The voyage that Angel Santiesteban proposes results in a crossing marked by the curse of incertitude, a voyage like a traumatic passage associated with death, a voyage without the guarantee of a destination. A voyage in which death waits patiently and heteromorphically, cross-dressed in hallucinations, decomposition and the deterioration of the human being.

The decision to escape — the foundation of the voyage — the conviction to leave, a transcendental and definitive action of life, is the plot-line of the novel. However, this voyage drags with itself calamities and dangers narrated as extraordinary experiences, once the characters in the novel embody others who have met death on the trip. The desperation of the traveler brings them to grasp themselves “with their fingers, their fingernails …until they bite the wood, the wind or even my own skin….” Yes, it’s precise.

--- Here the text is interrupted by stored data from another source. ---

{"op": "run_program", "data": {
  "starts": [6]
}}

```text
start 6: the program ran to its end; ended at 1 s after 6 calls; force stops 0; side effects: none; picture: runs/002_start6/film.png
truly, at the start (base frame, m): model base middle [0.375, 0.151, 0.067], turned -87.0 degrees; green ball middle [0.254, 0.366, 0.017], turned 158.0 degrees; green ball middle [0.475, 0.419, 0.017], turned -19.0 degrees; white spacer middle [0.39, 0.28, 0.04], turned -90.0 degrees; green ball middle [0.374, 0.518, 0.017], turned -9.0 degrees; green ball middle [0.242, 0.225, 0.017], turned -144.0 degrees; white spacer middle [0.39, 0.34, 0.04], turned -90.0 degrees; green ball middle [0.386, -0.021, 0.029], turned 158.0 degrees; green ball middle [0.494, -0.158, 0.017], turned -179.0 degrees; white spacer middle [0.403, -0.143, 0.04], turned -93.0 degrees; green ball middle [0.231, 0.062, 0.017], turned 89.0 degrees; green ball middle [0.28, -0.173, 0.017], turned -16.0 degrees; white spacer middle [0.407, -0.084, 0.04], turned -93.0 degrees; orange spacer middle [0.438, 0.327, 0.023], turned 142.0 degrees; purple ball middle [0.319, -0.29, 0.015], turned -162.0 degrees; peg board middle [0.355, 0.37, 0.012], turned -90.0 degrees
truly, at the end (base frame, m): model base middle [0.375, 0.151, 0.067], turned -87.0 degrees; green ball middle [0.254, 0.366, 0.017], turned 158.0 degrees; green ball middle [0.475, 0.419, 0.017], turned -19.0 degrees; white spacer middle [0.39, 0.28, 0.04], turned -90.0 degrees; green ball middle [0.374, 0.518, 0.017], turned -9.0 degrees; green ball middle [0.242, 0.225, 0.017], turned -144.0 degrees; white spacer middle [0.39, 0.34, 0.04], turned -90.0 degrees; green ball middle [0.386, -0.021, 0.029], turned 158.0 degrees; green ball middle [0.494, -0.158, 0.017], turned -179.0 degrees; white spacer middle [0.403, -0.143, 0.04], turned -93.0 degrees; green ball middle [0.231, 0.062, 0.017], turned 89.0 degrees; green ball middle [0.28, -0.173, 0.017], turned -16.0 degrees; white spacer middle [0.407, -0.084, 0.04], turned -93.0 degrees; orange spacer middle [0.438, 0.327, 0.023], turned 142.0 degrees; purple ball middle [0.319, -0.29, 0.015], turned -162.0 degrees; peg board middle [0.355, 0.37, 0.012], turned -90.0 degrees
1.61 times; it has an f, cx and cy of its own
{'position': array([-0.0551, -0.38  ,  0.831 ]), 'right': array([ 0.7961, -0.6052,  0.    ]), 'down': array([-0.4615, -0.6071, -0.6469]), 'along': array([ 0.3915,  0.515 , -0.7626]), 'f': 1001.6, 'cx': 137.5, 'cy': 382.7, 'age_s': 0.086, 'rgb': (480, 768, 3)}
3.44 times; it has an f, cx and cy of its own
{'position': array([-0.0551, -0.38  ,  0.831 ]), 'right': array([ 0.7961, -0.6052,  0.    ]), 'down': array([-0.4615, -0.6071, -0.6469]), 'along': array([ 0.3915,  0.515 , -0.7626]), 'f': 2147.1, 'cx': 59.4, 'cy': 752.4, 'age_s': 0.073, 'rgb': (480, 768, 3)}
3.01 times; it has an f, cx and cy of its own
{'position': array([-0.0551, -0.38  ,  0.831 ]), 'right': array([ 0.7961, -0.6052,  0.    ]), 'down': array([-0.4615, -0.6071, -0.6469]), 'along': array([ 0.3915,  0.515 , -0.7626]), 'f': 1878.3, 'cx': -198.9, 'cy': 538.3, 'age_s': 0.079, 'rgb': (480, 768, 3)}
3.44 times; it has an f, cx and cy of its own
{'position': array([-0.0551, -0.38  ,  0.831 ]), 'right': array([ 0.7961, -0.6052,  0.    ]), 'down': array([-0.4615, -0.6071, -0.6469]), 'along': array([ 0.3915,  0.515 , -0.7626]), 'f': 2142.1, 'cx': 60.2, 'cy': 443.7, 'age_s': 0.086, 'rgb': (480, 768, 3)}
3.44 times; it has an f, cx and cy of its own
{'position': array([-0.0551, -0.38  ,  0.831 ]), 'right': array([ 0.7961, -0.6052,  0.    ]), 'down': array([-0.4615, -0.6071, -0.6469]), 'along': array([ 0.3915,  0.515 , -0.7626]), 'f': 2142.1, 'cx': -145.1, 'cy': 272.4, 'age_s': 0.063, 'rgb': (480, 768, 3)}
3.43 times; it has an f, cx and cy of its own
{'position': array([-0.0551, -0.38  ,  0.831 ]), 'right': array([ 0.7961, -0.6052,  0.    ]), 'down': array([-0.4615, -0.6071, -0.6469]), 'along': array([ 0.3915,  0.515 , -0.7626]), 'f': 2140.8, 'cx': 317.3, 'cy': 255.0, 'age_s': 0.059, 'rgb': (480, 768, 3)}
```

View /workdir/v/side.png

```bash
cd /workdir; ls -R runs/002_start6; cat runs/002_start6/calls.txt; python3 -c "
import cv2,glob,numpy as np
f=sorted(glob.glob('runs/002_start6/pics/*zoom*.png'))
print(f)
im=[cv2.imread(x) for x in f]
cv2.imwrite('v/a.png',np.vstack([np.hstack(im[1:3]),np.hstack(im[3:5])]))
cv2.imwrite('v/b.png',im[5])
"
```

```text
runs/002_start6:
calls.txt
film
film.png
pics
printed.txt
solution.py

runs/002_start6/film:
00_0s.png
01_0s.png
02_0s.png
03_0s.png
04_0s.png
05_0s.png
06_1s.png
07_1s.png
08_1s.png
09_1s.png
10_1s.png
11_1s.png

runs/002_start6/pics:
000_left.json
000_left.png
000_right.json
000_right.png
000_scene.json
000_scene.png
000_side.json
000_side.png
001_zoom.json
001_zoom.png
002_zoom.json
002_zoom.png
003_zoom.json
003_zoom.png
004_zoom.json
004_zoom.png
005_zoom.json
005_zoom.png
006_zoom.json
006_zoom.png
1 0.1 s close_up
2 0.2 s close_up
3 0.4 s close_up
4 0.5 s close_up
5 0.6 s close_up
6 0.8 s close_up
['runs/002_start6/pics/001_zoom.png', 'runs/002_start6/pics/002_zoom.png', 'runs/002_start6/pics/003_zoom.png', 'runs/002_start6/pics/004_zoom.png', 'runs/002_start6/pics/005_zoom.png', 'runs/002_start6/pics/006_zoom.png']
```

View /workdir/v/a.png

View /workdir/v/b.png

The author manages to construct the drama of the text, and the exercise is of such magnitude that the reader feels himself teletransported; you are no longer only the one who reads; you appear with them, you are one of them, and like an argonaut (that’s to say, like a hero), you search for the Golden Fleece — in our case, Liberty.

Because the sensation of fleeing has to be earned, the voyage is a process of tearing into shreds your awareness of what you leave and where you are going, although you know nothing of your final destination. The sensation is of abandoning weight like a ballast, like a stone infinitely weighing on your shoulders, since what you leave is who you are. So the sensation of abandon in the characters of the novel confuses itself with the coldness of the night, which always reminds you of death.

Because the flight comes associated with the anguish of saying goodbye, a goodbye that is in the voice that resonates in the depths of your being, the doom of a delirious echo that torments. Because the goodbye is accompanied by a sensation of eternity that weighs down and clouds the consciousness of whoever – mumbling his lyrics — knows that he has no guarantee of return.

So the dream of fleeing the island — a laboratory island of politics, a laboratory where the consequences of the experiment and the human cost aren’t registered (the cost in terms of a future isn’t considered in the statistics) — begins to be a reminiscence until it’s converted, as the author says, into a virus, a virus that has inoculated a whole society and that corrodes, in a slow but at the same time delicate and emphatic form, every portion of you, dawning one day, confused by the continuous evaporation of desires and illusions — now that all the illusions have died, like the song about the Matamoros* — and some other unknown end.

Antonio Correa and Carlos Alberto Montaner during the presentation of the book (photo by Ulises Regueiro).

In The Summer When God Slept, nostalgia for the past is a recurring theme, fictional, never political; however, the longing for the past not only invalidates the present for us but also makes the future impossible. For the characters in the novel, to be anchored in the past safeguards the possibility of existence, a life that no longer belongs to them because it lacks a fate, once it’s marked by the calamities and sufferings of a people.

Neo Club Press

*”Matamoras Banks” is a song by Bruce Springsteen about an illegal immigrant who drowns while crossing the Rio Grande River.